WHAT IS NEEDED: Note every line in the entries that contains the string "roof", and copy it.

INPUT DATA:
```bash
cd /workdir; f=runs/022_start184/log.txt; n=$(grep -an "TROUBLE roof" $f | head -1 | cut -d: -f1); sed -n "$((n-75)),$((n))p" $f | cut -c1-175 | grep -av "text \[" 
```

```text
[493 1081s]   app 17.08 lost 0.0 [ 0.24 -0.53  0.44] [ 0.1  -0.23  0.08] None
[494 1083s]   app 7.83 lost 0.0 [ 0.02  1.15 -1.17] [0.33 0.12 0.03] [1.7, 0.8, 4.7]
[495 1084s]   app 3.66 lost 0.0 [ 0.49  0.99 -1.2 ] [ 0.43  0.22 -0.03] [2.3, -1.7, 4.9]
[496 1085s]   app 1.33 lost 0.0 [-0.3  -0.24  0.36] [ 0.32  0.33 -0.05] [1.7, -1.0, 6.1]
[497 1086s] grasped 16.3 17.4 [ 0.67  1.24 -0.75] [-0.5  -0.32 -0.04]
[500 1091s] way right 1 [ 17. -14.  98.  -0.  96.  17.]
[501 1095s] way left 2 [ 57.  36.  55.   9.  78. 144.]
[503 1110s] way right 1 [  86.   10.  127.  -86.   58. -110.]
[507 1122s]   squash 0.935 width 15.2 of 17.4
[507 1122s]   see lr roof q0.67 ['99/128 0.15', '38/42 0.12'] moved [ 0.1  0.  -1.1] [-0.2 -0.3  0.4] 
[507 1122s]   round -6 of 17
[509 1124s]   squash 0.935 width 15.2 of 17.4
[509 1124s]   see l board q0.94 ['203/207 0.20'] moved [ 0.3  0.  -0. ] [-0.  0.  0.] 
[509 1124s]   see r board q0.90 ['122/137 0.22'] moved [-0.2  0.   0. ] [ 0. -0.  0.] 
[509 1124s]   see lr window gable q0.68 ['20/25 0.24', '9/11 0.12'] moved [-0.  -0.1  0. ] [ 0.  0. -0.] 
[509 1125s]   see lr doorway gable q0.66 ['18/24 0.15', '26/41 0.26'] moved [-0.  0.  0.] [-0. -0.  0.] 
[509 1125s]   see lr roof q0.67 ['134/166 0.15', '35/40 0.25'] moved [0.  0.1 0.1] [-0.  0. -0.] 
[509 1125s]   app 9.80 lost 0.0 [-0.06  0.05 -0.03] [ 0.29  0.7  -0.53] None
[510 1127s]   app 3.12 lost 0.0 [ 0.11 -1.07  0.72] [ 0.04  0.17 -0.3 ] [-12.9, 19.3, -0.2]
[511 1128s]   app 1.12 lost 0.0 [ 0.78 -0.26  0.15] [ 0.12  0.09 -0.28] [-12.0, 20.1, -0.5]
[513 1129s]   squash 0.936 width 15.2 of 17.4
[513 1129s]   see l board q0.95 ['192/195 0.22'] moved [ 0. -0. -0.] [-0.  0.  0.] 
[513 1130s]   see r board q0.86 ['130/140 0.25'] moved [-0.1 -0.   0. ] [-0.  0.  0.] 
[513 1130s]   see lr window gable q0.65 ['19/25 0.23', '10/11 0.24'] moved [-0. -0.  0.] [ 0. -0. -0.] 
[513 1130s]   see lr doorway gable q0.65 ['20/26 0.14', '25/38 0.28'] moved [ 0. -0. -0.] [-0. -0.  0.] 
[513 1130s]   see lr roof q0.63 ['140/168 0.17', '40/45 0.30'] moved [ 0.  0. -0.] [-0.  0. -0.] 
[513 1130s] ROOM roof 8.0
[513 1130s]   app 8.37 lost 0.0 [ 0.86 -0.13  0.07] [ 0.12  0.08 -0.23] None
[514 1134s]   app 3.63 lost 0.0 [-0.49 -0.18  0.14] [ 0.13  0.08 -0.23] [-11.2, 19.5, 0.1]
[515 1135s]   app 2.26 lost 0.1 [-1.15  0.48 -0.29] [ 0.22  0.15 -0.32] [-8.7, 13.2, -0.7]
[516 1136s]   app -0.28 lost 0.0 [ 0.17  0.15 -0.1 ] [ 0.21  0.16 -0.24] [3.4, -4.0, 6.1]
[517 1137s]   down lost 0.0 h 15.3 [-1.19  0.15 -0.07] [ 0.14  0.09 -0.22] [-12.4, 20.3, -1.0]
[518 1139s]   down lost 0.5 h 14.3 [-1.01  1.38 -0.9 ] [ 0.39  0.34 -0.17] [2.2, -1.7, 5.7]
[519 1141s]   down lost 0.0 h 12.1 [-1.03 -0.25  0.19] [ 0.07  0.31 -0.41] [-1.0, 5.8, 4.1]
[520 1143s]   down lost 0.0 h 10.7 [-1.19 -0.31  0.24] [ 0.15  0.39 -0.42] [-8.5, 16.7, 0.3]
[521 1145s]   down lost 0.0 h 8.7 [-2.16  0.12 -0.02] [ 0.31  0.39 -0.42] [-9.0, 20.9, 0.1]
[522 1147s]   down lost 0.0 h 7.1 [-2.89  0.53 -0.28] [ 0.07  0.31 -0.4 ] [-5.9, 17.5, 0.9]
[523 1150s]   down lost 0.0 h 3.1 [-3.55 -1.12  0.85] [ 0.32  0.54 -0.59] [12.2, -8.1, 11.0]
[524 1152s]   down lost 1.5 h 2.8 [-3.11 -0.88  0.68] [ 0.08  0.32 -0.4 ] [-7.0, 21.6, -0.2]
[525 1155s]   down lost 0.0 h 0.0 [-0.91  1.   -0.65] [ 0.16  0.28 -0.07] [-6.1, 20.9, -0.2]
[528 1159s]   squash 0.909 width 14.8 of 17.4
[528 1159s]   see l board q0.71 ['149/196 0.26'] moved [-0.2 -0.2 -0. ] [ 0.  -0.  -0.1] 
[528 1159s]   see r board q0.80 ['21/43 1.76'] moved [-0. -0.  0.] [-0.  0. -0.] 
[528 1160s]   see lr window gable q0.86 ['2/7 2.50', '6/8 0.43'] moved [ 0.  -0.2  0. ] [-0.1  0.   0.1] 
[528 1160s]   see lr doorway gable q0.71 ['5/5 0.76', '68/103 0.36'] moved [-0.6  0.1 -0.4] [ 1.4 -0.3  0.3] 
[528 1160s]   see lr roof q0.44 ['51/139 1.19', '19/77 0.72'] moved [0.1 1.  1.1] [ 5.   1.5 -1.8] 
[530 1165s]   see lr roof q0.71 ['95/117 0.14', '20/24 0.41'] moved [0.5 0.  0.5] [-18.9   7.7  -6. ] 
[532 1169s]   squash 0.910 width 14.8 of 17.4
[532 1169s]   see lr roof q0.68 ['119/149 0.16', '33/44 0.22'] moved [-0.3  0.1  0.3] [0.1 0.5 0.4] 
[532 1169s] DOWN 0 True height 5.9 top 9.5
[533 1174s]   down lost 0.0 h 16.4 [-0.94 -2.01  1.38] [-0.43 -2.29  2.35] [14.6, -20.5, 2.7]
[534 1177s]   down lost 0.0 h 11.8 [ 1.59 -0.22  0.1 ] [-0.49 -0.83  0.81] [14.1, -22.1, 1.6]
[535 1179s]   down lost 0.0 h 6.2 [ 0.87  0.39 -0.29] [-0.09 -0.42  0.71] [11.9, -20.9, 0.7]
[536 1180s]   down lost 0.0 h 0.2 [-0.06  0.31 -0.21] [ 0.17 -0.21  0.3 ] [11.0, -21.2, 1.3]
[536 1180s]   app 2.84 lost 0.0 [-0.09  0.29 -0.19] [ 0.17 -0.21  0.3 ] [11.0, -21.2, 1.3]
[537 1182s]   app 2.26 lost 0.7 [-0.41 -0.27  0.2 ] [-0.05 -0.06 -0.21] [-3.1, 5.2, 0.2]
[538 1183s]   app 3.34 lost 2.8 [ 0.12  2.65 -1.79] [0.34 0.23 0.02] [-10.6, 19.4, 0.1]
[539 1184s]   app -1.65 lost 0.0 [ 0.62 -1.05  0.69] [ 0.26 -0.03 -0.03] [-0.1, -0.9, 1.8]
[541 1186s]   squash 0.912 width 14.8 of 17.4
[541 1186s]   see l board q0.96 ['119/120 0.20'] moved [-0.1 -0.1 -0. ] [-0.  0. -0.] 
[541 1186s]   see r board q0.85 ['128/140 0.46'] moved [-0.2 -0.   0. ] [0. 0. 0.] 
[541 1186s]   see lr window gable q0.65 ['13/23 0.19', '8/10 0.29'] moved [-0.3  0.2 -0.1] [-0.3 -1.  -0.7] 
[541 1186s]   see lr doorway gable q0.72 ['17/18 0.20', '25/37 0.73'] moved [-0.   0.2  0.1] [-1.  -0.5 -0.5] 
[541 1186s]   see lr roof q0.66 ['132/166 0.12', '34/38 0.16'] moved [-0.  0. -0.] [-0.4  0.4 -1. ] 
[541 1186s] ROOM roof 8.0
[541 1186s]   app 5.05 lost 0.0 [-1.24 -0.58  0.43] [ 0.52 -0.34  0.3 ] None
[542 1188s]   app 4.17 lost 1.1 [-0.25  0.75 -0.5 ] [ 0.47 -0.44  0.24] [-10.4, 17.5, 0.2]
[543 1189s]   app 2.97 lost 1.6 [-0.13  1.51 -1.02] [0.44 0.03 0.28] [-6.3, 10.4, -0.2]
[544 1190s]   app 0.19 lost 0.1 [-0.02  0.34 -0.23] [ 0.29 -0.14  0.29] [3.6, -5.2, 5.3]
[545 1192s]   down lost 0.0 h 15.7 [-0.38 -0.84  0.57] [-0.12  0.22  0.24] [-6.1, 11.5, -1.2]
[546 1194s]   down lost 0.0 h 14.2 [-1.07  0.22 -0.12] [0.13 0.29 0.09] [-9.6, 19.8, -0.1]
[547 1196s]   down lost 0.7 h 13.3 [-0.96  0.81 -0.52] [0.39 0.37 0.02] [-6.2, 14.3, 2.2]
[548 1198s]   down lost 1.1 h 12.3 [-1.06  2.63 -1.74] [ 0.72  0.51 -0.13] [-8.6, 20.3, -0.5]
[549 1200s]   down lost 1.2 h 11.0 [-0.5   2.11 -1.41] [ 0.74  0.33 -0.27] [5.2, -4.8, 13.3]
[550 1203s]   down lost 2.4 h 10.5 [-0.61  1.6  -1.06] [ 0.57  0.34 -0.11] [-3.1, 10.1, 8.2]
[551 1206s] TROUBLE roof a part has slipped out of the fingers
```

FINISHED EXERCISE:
cd /workdir; f=runs/022_start184/log.txt; n=$(grep -an "TROUBLE roof" $f | head -1 | cut -d: -f1); sed -n "$((n-75)),$((n))p" $f | cut -c1-175 | grep -av "text \[" 
[507 1122s]   see lr roof q0.67 ['99/128 0.15', '38/42 0.12'] moved [ 0.1  0.  -1.1] [-0.2 -0.3  0.4] 
[509 1125s]   see lr roof q0.67 ['134/166 0.15', '35/40 0.25'] moved [0.  0.1 0.1] [-0.  0. -0.] 
[513 1130s]   see lr roof q0.63 ['140/168 0.17', '40/45 0.30'] moved [ 0.  0. -0.] [-0.  0. -0.] 
[513 1130s] ROOM roof 8.0
[528 1160s]   see lr roof q0.44 ['51/139 1.19', '19/77 0.72'] moved [0.1 1.  1.1] [ 5.   1.5 -1.8] 
[530 1165s]   see lr roof q0.71 ['95/117 0.14', '20/24 0.41'] moved [0.5 0.  0.5] [-18.9   7.7  -6. ] 
[532 1169s]   see lr roof q0.68 ['119/149 0.16', '33/44 0.22'] moved [-0.3  0.1  0.3] [0.1 0.5 0.4] 
[541 1186s]   see lr roof q0.66 ['132/166 0.12', '34/38 0.16'] moved [-0.  0. -0.] [-0.4  0.4 -1. ] 
[541 1186s] ROOM roof 8.0
[551 1206s] TROUBLE roof a part has slipped out of the fingers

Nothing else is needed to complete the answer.